Tuesday, November 27, 2007

When the Levees Broke...














Zep's a good band, aren't they?

Many of my favorite songs by Led Zeppelin are off their forth album. You know, the vinyl/CD that have a few little known, obscure songs like Stairway to Heaven, Rock and Roll, Misty Mountain Hop... OK, every song on this album is a classic rock hit. The best of the bunch (outside of Stairway, my all time favorite song) would have to be When the Levee Breaks.

The song is a sonic masterpiece. The first thing that you hear is an echoing drum and top hat beat (played by John Bonham, the drummer). After a quick few seconds, the song breaks into full force with mega-heavy riffs by Jimmy Page (the guitarist) and a crazily haunting harmonica melody by Robert Plant (the high pitched singer). The harmonica in this song is interesting; the sounds made seem almost like echoing train whistles, almost like a fleet of locomotives going north. The verses are sung in the old fashioned Blues style (A-A-B), and seem to be about a levee. (Apparently, its in danger of breaking.)

As the song sludges on, the guitar and harmonica get even more intense, almost epic sounding.

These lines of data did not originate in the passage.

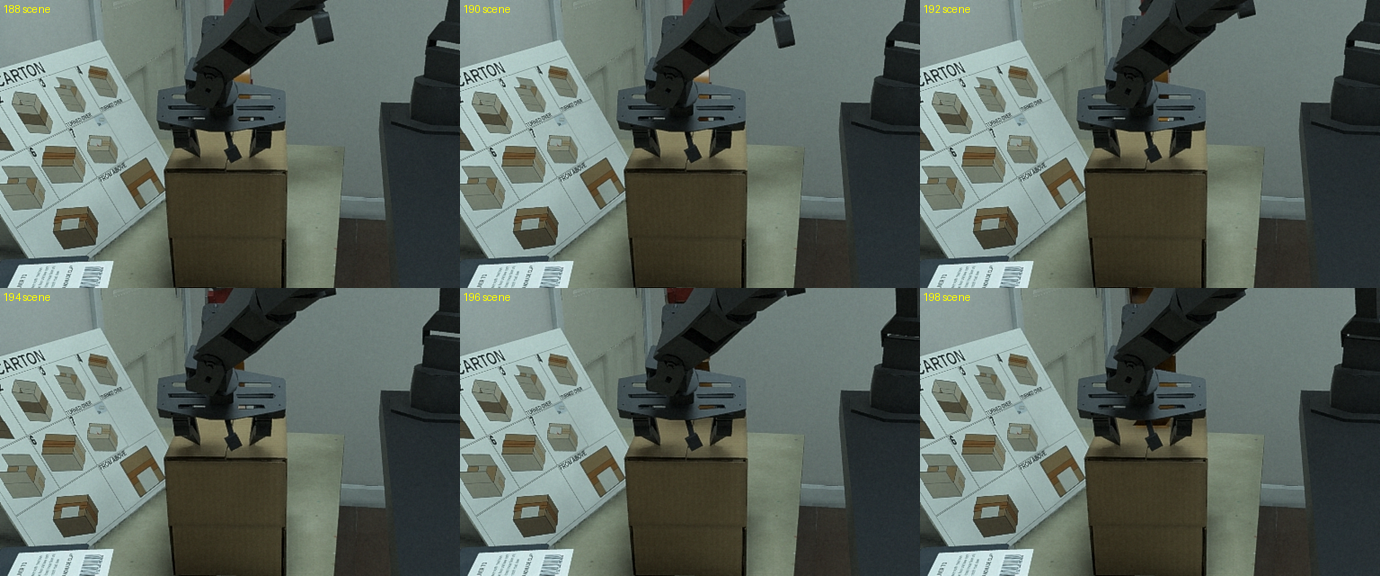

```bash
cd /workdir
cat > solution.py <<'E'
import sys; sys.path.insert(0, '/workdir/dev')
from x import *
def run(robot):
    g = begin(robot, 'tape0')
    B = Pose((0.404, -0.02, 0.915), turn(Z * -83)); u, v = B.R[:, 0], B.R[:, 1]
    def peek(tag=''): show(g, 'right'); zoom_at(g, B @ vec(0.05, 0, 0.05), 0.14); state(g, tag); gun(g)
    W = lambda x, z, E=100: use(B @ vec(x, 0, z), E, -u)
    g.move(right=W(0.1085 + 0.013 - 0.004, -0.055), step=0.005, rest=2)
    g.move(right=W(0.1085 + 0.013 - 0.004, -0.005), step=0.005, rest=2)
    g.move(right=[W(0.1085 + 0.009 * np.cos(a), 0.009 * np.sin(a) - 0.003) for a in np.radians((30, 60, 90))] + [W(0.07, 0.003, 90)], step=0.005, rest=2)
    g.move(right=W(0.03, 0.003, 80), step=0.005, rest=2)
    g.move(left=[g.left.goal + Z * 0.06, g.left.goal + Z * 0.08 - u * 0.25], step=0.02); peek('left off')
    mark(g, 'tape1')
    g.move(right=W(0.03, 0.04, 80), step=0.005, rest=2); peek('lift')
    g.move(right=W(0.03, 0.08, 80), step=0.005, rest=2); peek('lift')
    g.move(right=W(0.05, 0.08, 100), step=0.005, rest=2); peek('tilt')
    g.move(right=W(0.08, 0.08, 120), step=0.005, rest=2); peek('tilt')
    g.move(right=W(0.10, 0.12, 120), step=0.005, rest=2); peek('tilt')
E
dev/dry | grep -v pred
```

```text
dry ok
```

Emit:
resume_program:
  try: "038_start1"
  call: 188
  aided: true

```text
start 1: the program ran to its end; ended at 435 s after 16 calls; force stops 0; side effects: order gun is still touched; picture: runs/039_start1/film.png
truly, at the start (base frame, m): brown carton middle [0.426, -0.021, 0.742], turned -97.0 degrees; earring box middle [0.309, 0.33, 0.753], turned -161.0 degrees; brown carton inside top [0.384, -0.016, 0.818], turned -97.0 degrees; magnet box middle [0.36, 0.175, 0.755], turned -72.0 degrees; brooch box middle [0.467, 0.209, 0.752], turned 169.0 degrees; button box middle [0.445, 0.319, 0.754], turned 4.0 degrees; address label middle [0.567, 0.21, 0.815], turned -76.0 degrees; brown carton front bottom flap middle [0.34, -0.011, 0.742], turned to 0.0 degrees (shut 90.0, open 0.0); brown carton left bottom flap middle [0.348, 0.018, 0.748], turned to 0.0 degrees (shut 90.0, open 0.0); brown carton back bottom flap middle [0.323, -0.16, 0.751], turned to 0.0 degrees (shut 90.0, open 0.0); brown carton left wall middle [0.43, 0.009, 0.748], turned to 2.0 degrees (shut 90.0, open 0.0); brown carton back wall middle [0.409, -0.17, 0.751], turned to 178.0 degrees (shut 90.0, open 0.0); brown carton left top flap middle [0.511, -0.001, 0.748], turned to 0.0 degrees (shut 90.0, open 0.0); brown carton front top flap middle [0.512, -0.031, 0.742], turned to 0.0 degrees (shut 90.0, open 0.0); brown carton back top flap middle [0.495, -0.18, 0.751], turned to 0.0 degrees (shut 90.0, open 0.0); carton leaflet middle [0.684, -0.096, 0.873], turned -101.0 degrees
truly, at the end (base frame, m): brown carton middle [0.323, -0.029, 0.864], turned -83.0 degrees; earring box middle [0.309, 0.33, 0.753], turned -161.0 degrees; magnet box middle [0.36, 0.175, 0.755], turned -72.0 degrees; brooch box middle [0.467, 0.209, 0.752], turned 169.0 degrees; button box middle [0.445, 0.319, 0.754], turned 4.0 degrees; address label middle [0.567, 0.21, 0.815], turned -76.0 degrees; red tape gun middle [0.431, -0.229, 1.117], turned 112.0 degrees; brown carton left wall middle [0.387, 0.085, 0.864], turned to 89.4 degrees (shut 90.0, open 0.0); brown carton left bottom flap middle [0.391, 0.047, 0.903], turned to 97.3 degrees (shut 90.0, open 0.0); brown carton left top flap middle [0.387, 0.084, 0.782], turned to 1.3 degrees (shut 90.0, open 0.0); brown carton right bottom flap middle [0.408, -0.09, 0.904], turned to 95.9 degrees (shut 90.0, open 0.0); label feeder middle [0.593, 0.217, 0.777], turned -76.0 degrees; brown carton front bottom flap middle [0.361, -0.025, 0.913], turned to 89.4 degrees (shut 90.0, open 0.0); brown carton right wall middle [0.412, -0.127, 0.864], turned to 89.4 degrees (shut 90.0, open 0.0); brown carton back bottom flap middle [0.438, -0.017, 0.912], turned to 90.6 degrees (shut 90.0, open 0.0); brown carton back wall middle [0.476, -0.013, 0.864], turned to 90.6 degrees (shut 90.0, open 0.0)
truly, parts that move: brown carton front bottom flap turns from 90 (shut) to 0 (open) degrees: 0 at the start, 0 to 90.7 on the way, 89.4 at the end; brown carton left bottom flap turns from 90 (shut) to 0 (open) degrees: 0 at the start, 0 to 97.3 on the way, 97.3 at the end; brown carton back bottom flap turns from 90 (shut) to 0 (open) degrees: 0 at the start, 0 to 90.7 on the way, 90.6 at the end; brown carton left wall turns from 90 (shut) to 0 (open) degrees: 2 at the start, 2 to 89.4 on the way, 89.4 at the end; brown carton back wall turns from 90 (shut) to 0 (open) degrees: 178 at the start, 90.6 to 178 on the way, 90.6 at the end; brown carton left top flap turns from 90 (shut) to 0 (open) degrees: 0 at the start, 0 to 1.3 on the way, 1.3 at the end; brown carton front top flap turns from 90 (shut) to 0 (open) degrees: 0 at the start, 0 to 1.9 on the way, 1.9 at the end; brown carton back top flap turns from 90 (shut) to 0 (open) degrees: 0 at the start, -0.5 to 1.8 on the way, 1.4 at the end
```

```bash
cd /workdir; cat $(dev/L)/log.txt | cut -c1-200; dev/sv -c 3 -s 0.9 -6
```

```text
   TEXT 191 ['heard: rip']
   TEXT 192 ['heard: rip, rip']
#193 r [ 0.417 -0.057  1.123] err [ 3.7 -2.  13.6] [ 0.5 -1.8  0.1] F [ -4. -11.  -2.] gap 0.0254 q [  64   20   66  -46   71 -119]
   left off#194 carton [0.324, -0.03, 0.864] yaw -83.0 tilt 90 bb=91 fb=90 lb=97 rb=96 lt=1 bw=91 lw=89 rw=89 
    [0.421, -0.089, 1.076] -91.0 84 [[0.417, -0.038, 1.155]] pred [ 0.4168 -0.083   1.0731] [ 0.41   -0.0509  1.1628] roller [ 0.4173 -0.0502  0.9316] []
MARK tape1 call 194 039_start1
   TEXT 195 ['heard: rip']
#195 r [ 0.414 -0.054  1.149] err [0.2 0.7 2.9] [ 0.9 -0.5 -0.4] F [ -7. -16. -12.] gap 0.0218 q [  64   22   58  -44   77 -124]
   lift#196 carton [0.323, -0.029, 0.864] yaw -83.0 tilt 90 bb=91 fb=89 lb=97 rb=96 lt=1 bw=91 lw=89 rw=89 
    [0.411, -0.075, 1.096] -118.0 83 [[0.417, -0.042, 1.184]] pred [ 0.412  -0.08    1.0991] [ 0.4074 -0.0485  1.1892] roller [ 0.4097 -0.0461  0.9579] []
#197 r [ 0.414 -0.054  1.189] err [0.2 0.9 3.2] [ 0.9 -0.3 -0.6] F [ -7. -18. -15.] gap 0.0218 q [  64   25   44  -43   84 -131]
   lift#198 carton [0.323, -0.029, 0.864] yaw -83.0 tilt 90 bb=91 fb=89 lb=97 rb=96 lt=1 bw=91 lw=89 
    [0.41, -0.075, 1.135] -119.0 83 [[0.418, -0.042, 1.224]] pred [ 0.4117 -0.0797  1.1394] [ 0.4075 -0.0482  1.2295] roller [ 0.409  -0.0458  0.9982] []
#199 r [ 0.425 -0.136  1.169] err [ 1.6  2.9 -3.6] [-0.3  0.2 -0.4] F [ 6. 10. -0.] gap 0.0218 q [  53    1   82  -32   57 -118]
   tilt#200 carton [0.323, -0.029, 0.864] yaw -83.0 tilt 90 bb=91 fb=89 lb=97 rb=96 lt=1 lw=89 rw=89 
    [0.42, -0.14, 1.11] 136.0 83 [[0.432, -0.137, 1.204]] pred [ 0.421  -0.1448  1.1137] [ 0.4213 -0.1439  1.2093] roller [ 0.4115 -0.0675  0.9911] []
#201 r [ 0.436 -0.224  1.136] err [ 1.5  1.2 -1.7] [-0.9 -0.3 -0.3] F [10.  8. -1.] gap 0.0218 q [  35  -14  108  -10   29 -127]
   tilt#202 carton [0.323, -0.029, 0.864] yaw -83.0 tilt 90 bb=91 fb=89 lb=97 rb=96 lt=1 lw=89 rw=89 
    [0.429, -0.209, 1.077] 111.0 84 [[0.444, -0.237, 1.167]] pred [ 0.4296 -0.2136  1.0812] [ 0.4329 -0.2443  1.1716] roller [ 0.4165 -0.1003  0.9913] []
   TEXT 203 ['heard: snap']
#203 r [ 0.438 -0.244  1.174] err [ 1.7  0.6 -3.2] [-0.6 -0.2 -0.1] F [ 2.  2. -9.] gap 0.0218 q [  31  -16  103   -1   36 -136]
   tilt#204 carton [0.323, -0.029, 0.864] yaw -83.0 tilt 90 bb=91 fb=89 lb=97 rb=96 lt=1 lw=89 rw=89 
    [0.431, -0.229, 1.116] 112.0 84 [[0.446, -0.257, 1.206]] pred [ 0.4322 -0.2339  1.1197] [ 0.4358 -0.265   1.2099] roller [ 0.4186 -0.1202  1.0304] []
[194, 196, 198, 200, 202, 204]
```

Drums fill in the areas that are not covered by the whirlwind of noise, along with giving a strong back beat to the fiery guitar (and harmonica) solos and the pleading, biting vocals. Everything seems ghostly, almost. Things pick up again near the end, with a big drum roll by Bonham -- and then things get strange. The sound itself starts swirling around, as if in some gigantic blender. Finally, once you had all you can possibly take, the song plops you out into an almost electronic sounding finish. And then you can finally breathe a sigh of relief.














So what does this song have to do with a place? Well, surprisingly a lot; this is actually a cover of a Memphis Minnie song about the Great Mississippi Flood of 1927. According to National Geographic, they had a lot of rain down in the Mississippi delta that year (like TEN TIMES as is usual annually!) Anyways, the article states that the U.S. Army Corps of Engineers built many levees to hold back back the river back then, and the Corps stood by their work, thinking that it would be enough to hold back the river. Unfortunately, they weren't enough to hold back the massive amounts of fluid that would come by that year. After the levees were razed, the Corps forced the local Blacks to rebuild the engineers shattered failures, many of them at gunpoint. This is the place and event that the song is about.

Zeppelins interpretation of Minnie's blues number seems to evoke the chaos of the flood. The music sounds crazy, chaotic and hard, much like the storms and rushing water (and slave camp like conditions for the workers) really were. The lyrics in the non blues sounding verses deal with getting out of the place, and these lyrics are more pleading, frenzied than the relatively quieter bluesy sections. It's quite a hellish place that the music takes you to.

Anyways, the reason I probably like this song so much is the hard blues rock feel that it has with it (as well as its epic sounding qualities, as I mentioned above). The music states it's emotion and purpose well, and in my humble opinion, is probably one of the deeper and more gripping Zeppelin songs. (Of course, most Zep songs are about how great women and Hobbits are, in all fairness.) For me at least, it is a great pleasure to listen too.

EDIT: Just in case you wanted to listen to the song itself... The music is set to pictures of the devastation that Katrina left behind, and I think the combination is very moving. This song really took a whole new meaning two years ago.